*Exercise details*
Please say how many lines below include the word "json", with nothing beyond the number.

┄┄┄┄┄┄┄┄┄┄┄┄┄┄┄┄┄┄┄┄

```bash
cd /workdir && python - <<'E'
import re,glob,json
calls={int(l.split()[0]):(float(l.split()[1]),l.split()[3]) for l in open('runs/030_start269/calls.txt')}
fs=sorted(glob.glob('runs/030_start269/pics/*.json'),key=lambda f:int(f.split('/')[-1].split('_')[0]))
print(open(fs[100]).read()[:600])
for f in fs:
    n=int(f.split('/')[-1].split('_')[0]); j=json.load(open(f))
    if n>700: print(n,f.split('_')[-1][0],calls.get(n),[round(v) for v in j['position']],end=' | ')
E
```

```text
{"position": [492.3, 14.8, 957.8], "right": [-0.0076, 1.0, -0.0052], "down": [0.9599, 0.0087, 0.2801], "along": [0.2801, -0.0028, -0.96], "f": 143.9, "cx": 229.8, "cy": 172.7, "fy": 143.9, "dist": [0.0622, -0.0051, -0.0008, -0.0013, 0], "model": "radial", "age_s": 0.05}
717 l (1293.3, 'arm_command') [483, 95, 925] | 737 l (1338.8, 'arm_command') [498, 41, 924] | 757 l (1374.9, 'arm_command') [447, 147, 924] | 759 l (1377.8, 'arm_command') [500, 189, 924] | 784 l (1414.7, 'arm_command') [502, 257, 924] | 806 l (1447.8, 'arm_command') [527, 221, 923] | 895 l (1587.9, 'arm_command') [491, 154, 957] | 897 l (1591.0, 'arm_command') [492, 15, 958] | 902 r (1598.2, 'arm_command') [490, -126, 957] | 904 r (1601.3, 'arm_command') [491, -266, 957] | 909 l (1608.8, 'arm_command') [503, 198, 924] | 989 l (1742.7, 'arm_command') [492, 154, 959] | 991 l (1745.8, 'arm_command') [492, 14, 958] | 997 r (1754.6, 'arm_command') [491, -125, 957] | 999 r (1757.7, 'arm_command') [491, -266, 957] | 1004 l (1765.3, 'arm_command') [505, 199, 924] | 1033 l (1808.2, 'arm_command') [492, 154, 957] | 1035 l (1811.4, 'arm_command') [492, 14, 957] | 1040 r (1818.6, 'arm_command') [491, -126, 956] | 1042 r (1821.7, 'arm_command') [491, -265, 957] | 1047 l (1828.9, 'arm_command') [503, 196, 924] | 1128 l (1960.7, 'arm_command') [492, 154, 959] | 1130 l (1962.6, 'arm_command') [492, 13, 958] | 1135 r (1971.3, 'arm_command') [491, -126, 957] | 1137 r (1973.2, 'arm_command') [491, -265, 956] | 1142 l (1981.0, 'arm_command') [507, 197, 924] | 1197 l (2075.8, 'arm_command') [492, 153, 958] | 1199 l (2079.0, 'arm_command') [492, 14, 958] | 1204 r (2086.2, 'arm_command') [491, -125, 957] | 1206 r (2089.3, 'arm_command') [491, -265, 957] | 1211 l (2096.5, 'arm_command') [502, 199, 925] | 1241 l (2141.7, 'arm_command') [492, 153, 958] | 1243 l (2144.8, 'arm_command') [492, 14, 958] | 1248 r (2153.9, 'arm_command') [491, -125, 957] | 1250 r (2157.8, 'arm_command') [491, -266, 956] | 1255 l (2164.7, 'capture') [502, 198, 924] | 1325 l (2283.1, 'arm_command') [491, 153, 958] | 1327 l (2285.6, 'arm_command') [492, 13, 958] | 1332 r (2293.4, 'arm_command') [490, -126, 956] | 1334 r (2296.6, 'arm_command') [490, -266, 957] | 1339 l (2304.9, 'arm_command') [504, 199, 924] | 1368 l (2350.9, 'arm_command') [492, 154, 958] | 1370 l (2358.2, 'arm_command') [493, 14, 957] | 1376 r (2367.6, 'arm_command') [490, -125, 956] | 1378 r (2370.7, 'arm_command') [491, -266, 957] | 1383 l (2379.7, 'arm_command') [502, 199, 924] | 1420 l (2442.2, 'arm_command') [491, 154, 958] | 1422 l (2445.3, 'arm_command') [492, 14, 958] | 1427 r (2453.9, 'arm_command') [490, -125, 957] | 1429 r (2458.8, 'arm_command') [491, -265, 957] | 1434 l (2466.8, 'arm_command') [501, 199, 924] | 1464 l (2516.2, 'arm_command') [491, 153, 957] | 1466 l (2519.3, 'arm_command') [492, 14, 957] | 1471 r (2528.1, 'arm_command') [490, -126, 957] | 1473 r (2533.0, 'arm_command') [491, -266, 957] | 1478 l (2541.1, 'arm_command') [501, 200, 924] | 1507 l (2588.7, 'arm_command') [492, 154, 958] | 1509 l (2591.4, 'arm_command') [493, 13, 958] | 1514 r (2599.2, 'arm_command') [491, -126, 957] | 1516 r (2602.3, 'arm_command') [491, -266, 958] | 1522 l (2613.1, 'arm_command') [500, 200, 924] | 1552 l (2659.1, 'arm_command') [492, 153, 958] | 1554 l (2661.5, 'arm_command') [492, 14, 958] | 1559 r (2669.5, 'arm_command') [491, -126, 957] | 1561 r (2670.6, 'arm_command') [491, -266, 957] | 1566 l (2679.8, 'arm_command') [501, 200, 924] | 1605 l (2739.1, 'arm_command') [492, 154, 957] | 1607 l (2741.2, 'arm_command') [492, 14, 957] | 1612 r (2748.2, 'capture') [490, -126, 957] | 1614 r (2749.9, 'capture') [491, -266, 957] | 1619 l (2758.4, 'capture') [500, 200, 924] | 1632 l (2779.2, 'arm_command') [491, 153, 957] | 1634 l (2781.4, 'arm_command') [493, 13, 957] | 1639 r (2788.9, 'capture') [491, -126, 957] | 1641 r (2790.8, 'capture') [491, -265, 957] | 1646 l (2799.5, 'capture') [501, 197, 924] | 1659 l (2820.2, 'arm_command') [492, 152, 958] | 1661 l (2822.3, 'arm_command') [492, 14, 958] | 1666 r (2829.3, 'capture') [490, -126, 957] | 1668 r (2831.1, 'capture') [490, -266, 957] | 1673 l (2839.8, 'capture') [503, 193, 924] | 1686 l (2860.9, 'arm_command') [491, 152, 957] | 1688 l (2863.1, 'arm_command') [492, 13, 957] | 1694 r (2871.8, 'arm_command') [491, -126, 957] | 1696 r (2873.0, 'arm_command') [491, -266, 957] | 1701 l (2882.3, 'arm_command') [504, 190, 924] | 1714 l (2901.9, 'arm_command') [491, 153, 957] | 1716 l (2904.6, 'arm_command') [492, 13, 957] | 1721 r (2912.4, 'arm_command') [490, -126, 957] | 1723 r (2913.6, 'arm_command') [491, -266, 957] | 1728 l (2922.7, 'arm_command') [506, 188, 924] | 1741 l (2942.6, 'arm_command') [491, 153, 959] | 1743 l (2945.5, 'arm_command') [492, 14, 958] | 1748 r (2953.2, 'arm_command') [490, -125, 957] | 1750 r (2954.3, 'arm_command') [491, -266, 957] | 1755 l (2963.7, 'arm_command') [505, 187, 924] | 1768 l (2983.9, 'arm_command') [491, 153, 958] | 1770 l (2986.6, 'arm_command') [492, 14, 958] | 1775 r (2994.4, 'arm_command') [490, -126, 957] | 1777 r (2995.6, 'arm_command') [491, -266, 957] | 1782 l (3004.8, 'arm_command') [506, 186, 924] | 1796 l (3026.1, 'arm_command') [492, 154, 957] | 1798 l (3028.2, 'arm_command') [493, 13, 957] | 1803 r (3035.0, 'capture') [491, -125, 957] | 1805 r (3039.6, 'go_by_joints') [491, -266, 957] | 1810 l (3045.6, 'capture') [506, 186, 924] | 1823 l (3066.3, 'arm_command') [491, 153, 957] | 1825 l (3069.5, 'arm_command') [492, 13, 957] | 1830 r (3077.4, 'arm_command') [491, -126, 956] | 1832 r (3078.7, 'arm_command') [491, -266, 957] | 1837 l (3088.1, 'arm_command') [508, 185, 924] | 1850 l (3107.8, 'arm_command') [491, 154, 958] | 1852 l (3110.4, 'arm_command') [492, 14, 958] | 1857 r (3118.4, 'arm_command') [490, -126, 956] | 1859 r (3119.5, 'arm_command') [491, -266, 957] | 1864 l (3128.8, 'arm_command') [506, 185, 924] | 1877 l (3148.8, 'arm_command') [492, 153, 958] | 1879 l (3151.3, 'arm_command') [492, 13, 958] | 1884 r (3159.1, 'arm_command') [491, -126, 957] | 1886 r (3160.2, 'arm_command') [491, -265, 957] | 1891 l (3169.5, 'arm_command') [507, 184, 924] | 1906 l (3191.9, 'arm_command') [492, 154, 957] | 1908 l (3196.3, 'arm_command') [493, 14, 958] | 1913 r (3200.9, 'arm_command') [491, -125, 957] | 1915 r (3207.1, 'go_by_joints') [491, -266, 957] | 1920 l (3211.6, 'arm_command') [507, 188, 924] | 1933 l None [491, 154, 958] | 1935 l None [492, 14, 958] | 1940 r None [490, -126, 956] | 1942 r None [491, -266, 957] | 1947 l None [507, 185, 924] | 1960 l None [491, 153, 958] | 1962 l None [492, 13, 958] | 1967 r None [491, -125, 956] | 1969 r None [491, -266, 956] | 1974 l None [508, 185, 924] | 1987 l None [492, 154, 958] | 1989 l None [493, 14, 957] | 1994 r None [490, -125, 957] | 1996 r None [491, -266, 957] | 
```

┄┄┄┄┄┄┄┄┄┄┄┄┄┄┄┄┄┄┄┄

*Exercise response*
3